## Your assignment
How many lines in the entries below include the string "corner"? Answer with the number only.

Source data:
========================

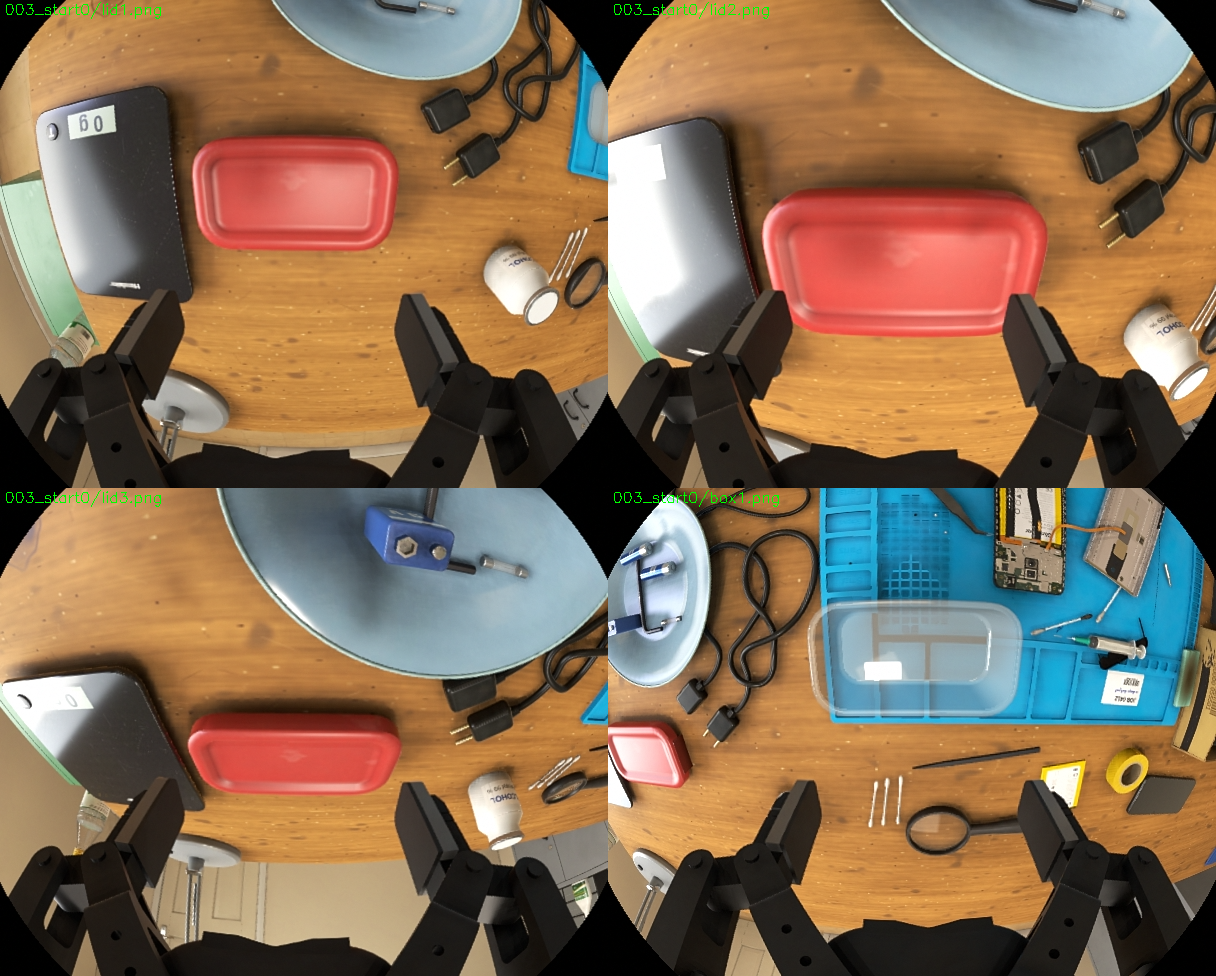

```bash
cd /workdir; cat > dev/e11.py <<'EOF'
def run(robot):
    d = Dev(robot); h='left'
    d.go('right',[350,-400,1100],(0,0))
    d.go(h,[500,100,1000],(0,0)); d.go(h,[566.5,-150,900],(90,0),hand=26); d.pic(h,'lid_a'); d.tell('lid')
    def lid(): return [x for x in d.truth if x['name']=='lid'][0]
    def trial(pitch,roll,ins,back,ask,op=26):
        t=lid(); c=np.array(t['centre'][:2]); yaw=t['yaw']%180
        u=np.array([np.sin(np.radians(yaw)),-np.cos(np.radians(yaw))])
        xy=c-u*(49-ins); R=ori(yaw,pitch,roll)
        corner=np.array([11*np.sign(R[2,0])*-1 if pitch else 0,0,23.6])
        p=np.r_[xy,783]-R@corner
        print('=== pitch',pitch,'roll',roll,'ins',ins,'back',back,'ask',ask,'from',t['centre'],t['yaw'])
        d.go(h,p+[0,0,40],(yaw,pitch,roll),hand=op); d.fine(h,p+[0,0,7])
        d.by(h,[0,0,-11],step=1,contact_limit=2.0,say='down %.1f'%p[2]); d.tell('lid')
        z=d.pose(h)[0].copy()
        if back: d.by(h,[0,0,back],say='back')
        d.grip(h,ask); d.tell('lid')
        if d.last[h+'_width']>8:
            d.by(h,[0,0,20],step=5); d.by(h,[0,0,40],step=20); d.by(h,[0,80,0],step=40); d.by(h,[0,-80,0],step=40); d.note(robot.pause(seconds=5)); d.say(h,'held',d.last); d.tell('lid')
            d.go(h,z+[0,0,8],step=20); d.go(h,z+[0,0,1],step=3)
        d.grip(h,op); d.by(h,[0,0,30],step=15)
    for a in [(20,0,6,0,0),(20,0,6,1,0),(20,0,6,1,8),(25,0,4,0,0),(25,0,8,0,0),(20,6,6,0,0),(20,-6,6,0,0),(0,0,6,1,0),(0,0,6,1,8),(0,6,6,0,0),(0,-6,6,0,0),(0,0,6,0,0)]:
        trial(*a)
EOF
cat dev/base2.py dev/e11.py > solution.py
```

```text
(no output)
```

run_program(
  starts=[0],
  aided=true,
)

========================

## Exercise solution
2